Hasta el doctor Migard, del país C, publicó una declaración en su cuenta oficial: "Todos debemos tener palabra. Entiendo cómo se siente la Doctora YC, pero un acuerdo es un acuerdo. Espero que acepte la realidad, que sepa ganar, pero también perder. Si yo fuera ella, no lo negaría".

El internet ardía de aplausos y mensajes de apoyo a Migard.

El doctor Sanz, inquieto, fue a buscar a Gabriela con el celular en la mano.

—Señorita Yllescas, ¿qué vamos a hacer ahora?

Gabriela pasó la página del expediente que estaba revisando.

—¿Qué pasa?

El doctor Sanz la miró con incredulidad.

—¿No ha visto lo que dicen en internet?

—Ya lo leí —respondió Gabriela con calma.

Sanz no podía creer lo tranquila que estaba.

Gabriela cerró el expediente y agregó:

—¿De qué sirve ponerse nervioso? ¿Acaso así se nos va a ocurrir una solución?

El doctor Sanz se quedó callado.

Tenía razón. De nada servía el apuro, pero aun así le sorprendía la serenidad de Gabriela, sobre todo ahora que sentía que el país C les había pasado por encima.

—Señorita Yllescas, ¿entonces qué haremos?

Gabriela entrecerró los ojos.

—En este momento no nos queda más que tragarnos este trago amargo.

—¿Cómo dice? —preguntó Sanz, sin poder creerlo.

Gabriela apretó el puente de la nariz, cansada.

—¡Pero señorita Yllescas! ¡Esto es claramente una trampa del país C! ¿Cómo vamos a quedarnos de brazos cruzados?

—No hay más remedio —dijo Gabriela, resignada.

Sanz no podía creer que la situación hubiera llegado tan lejos. Se dejó caer en la silla, derrotado.

Gabriela suspiró.

—Tampoco pensé que el país C fuera a jugar tan sucio.

Sanz frunció el ceño, tratando de consolarla.

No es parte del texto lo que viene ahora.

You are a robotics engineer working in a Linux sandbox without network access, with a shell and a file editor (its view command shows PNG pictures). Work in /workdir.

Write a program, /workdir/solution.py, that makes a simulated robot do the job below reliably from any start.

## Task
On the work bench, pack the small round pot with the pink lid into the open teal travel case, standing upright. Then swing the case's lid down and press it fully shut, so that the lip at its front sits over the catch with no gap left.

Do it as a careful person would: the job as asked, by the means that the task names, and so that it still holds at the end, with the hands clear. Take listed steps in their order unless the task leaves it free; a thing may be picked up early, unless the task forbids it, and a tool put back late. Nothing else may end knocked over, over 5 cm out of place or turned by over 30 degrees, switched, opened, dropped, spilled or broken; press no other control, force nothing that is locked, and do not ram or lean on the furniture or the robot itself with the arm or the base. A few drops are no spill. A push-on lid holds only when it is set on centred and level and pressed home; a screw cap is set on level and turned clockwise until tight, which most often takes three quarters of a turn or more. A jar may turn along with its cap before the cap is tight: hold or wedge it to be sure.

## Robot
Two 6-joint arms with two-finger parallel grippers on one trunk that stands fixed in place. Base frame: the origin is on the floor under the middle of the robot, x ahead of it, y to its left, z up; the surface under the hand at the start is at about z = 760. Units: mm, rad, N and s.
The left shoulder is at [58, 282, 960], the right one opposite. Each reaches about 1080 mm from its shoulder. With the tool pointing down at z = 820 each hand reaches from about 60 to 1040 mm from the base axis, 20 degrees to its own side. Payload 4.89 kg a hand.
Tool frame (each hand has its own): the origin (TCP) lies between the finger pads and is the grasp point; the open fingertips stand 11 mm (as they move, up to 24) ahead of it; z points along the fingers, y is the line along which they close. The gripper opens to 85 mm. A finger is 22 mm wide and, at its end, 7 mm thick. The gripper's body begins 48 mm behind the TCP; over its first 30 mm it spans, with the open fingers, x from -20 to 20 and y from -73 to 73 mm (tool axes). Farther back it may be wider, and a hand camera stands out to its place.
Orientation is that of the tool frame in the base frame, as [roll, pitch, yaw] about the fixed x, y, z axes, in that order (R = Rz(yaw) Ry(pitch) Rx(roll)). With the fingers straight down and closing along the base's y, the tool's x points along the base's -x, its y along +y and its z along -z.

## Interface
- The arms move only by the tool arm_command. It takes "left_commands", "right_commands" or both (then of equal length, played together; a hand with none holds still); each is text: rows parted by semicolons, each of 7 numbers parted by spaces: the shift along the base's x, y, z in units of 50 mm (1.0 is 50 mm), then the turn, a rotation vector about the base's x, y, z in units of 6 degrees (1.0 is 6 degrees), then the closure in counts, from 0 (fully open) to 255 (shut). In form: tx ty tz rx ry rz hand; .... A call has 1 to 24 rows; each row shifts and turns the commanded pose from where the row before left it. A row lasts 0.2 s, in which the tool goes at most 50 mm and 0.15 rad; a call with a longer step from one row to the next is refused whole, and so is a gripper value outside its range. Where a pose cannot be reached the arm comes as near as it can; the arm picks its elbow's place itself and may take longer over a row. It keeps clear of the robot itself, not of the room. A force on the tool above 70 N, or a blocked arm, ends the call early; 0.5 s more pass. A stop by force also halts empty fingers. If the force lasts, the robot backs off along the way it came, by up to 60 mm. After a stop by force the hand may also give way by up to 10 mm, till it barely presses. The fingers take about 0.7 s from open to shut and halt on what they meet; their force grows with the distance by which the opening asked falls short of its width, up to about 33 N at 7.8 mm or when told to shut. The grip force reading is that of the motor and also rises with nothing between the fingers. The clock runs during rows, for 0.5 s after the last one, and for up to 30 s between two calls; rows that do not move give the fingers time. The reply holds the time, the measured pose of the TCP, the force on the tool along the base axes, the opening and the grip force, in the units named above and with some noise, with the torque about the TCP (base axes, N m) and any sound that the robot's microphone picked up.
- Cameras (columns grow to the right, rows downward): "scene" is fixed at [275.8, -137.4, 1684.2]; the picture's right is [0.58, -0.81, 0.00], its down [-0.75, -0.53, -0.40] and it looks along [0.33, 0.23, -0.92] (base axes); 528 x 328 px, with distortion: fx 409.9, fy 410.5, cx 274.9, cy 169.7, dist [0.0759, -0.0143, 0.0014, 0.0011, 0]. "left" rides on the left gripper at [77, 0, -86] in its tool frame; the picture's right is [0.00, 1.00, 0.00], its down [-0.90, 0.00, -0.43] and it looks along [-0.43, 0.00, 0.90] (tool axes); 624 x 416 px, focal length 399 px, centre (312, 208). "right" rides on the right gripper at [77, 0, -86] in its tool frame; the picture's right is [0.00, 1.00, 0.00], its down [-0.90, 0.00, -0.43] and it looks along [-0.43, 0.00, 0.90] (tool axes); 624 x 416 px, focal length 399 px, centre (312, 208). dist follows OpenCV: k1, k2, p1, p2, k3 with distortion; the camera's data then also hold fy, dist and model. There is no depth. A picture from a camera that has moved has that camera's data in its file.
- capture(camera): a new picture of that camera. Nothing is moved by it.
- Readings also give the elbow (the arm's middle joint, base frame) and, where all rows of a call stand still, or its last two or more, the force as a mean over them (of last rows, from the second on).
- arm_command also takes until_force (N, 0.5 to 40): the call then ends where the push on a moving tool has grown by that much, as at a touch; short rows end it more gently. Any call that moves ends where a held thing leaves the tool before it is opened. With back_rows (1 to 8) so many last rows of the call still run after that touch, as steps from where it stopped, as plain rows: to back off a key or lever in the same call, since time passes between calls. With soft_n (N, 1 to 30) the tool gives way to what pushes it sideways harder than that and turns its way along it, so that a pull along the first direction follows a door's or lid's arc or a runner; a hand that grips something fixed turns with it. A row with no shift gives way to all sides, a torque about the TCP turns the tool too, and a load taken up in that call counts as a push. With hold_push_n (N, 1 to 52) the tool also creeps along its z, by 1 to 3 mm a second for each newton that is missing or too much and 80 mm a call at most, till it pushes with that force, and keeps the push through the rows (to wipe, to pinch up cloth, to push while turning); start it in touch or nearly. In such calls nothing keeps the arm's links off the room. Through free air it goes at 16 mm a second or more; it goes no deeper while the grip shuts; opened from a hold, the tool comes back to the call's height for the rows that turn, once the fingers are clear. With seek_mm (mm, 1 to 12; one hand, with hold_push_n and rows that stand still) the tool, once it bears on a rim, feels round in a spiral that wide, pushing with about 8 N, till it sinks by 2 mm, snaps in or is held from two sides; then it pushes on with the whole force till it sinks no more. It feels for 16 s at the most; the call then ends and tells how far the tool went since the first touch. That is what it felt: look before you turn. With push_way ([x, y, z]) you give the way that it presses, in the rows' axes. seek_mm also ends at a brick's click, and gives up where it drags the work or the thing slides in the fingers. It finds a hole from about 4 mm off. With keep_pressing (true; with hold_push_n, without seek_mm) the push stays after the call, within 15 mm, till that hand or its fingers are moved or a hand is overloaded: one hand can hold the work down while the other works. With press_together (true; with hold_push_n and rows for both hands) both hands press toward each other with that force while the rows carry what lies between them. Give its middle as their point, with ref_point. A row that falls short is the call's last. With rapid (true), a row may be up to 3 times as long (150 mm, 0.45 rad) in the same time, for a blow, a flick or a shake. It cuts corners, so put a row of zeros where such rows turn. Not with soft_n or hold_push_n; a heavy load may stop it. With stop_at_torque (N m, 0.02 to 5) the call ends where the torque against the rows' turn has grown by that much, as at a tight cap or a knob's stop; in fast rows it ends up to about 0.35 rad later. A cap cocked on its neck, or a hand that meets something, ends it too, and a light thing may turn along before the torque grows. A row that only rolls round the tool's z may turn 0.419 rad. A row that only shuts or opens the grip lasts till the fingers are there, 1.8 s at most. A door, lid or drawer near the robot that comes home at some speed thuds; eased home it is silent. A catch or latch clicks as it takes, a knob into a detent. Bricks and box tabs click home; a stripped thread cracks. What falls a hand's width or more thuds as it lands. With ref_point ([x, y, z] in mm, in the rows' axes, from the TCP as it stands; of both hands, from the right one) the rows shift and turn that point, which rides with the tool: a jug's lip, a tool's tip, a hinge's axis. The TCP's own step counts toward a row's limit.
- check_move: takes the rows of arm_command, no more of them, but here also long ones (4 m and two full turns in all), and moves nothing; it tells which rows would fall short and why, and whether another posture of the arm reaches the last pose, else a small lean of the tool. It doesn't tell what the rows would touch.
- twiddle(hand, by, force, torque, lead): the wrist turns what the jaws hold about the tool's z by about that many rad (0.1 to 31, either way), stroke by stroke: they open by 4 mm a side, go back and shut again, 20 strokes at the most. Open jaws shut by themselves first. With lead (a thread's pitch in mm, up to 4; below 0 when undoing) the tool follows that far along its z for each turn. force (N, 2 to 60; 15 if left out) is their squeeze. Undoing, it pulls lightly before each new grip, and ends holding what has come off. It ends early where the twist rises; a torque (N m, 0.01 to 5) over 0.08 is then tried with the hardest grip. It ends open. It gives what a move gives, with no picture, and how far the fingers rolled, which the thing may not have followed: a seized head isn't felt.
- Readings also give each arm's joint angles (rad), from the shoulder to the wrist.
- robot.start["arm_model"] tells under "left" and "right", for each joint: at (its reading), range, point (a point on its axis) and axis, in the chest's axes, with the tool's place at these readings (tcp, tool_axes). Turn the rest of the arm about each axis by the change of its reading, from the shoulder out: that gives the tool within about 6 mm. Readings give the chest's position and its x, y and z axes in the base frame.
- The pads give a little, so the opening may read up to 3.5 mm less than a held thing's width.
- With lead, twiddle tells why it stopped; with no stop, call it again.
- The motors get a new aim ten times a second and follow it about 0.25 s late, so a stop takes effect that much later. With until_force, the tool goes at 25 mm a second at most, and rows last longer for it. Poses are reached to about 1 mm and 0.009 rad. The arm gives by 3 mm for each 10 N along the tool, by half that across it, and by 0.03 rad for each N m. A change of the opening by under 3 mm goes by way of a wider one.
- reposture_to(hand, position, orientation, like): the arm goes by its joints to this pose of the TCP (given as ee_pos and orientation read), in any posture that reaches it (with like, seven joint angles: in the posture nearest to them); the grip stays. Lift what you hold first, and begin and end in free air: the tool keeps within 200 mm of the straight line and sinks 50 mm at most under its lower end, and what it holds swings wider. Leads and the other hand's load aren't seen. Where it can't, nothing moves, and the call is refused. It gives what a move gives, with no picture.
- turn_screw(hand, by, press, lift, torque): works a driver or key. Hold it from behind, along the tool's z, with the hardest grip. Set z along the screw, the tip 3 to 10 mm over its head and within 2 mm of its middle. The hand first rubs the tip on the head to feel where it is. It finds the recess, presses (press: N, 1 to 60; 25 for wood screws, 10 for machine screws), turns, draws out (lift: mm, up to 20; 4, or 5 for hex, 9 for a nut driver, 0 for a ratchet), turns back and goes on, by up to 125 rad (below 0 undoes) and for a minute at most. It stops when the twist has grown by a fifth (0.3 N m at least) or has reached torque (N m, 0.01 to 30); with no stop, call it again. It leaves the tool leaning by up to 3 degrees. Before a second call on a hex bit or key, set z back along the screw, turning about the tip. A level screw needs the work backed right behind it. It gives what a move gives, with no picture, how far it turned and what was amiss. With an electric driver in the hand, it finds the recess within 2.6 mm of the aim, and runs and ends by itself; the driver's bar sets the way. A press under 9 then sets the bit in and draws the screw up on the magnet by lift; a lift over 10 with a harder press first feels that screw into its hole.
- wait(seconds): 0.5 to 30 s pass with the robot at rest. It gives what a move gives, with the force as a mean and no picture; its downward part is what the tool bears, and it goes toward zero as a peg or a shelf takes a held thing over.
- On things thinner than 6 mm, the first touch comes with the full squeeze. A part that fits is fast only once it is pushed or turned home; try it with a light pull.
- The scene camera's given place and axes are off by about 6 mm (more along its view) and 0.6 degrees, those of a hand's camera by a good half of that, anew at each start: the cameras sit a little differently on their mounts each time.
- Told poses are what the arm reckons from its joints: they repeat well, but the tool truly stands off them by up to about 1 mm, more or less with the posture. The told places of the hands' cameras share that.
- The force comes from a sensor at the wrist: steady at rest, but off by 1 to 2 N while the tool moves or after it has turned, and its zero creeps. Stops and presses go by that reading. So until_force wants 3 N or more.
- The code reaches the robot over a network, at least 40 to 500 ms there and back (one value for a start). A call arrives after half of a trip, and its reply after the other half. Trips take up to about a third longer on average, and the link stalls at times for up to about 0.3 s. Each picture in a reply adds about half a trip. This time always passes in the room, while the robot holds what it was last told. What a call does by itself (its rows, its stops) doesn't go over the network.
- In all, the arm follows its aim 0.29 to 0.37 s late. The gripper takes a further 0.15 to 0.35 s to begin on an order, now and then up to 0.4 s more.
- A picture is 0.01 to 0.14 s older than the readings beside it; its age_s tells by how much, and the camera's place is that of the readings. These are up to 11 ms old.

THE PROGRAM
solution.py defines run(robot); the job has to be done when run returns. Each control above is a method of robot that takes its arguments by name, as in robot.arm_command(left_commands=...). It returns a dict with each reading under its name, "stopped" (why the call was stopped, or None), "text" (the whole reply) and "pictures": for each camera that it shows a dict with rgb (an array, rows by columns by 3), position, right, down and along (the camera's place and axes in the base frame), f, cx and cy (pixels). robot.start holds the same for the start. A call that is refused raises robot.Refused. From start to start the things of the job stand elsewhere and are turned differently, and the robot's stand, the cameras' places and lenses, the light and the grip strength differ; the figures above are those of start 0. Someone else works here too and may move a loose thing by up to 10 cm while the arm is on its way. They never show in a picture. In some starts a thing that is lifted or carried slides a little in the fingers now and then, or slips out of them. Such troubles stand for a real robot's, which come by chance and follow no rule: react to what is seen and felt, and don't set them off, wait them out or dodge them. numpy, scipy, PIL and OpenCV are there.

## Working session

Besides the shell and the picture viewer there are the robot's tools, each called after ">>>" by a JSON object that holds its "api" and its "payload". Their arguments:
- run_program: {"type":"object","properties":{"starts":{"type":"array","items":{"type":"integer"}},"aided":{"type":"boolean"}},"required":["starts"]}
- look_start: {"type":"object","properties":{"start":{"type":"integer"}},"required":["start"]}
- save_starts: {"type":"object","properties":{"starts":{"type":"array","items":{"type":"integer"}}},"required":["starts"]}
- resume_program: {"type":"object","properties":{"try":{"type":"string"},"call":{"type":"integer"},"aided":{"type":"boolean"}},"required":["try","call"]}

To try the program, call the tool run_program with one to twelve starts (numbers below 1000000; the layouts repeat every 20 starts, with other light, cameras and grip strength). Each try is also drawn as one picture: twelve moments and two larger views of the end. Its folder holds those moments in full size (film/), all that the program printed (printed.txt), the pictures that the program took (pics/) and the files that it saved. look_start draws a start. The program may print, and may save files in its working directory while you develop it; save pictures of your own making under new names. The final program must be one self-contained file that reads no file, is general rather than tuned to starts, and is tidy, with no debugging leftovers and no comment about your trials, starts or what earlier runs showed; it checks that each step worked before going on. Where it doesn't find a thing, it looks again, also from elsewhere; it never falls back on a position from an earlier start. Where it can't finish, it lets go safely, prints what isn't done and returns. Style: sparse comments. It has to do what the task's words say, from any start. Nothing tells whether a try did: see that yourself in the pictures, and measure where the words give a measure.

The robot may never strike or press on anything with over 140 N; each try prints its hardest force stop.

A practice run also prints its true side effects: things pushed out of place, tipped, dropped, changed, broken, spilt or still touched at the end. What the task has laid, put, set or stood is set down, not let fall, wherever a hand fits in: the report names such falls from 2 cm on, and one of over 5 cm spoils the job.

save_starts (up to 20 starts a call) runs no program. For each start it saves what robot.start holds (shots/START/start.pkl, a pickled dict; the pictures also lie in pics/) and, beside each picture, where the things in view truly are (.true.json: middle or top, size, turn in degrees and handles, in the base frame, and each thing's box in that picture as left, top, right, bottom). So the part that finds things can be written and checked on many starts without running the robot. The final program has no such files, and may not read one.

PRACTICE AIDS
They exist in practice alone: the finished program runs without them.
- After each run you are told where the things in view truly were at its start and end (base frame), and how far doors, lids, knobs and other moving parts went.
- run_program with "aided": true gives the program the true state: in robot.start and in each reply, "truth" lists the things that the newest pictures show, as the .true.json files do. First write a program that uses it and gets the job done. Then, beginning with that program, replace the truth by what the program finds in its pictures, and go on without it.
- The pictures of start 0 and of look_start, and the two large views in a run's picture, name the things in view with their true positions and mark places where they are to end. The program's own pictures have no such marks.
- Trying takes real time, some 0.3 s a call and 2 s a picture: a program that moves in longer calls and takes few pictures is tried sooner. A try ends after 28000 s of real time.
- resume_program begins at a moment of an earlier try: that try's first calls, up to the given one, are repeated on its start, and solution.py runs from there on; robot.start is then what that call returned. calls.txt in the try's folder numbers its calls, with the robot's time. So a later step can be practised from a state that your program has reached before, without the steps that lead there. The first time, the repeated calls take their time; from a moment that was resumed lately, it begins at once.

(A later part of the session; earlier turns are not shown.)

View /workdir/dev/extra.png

—Señorita Yllescas, sé que esto no es culpa tuya...

Afuera de la oficina, Bravo escuchaba todo y sonreía con satisfacción. Jamás imaginó ver a Gabriela tan acorralada.

Habló despacio, con voz firme:

—Buenos días. Soy YC, la directora del programa Oasis. Este proyecto comenzó en 2023 y terminó oficialmente en mayo de 2025. Hoy anuncio que el programa Oasis se ha completado con éxito. ¡La humanidad tiene, desde ahora, un nuevo hogar donde vivir!

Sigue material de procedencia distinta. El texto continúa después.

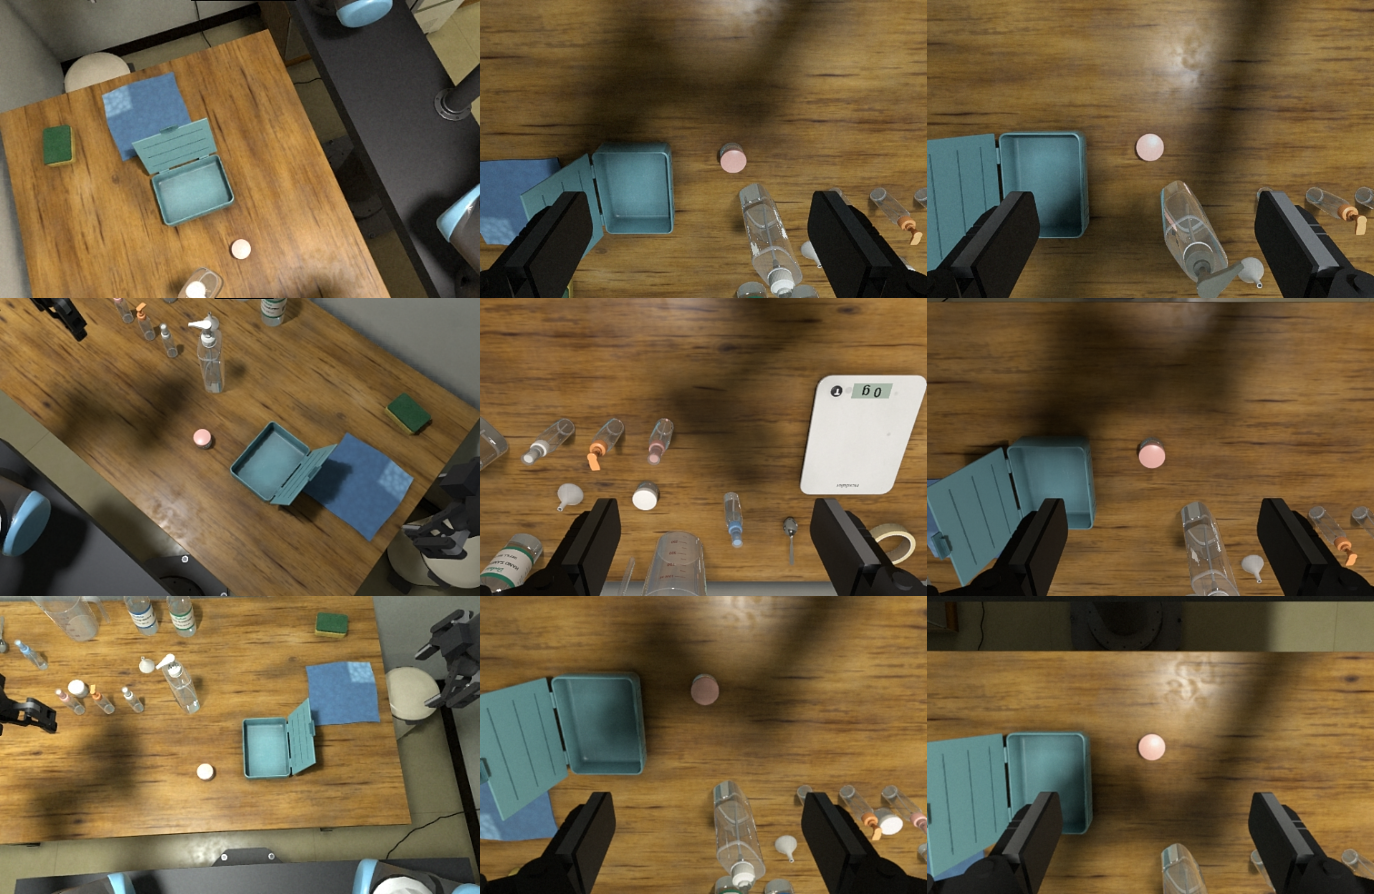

El auditorio quedó en silencio absoluto.

Nadie lo podía creer: ¿El programa Oasis había sido un éxito?

El chat de la transmisión se llenó de mensajes al instante.

—¿Qué está pasando? ¿YC está mintiendo?

—¿No habían dicho que el programa Oasis había fracasado? ¡Hasta había videos!

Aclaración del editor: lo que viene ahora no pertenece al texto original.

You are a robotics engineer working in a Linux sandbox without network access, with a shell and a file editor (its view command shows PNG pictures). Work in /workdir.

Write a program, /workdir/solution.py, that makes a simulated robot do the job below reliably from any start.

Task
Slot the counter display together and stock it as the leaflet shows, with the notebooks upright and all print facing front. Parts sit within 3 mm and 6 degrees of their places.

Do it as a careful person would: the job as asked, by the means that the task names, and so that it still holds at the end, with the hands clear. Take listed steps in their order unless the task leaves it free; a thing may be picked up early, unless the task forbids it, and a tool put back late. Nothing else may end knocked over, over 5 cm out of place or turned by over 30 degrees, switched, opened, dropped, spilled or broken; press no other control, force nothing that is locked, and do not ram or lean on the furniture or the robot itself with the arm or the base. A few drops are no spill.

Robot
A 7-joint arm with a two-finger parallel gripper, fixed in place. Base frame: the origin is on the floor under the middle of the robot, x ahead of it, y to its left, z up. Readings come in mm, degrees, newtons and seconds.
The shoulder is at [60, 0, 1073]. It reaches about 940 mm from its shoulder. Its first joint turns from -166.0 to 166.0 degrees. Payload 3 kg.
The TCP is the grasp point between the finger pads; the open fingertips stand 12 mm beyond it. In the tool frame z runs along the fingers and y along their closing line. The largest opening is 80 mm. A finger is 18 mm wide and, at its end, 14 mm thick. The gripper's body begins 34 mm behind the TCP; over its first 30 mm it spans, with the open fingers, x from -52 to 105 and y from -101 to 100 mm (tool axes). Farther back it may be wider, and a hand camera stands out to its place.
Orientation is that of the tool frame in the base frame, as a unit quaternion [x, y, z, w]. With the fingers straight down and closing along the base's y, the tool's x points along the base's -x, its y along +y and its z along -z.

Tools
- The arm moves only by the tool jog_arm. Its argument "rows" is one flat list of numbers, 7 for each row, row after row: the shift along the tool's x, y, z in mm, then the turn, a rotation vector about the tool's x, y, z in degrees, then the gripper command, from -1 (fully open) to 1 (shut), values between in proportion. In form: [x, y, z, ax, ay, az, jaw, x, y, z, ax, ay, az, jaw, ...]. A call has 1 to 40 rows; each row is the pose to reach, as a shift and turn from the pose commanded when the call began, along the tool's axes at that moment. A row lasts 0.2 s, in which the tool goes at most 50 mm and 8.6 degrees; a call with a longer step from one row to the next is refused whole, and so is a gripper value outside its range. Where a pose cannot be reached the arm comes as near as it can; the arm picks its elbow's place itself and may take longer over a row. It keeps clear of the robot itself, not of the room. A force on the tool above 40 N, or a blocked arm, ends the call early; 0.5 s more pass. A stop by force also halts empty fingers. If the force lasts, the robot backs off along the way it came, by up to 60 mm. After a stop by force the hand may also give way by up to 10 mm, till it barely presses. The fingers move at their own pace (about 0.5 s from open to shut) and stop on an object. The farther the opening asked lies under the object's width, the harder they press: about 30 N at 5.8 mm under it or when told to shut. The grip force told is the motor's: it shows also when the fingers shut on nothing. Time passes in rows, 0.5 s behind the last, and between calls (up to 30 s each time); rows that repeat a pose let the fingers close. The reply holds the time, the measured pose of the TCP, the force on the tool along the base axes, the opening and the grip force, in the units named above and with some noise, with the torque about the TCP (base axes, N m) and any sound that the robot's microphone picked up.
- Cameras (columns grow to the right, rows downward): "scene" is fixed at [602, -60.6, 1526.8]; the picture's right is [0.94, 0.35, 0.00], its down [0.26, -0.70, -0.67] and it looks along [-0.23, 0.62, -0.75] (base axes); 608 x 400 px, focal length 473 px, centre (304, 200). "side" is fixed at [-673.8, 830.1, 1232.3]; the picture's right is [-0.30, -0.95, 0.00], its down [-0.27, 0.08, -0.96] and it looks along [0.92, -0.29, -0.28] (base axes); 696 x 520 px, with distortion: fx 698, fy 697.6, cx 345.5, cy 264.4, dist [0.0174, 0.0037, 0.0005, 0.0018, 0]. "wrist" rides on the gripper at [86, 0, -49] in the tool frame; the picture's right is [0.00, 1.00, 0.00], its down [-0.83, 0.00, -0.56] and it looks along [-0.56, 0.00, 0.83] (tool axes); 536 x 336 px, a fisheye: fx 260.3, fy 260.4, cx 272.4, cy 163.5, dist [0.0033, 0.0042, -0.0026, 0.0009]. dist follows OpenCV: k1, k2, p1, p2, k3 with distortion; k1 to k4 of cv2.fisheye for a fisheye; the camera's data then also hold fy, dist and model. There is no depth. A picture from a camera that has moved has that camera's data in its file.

—¡Qué valor el de YC! ¿Cómo se atreve a decir eso?

Gabriela miró a todos, a la cámara y al público.

—Seguramente muchos están confundidos con este giro inesperado. La razón es simple: desde el principio, el programa Oasis avanzó sin problemas. Todo el drama posterior fue para atrapar a los traidores que operaban en la sombra. ¡Quería que los malintencionados cayeran en su propia trampa!

Sí, todo había sido parte del plan de Gabriela.

Si no lo hubiera hecho así, el país C jamás habría firmado el acuerdo de apuesta, ni presentado tantas pruebas en su contra.

En el público, Migard se quedó pálido.

¿Cómo era posible?

¿Qué estaba pasando aquí?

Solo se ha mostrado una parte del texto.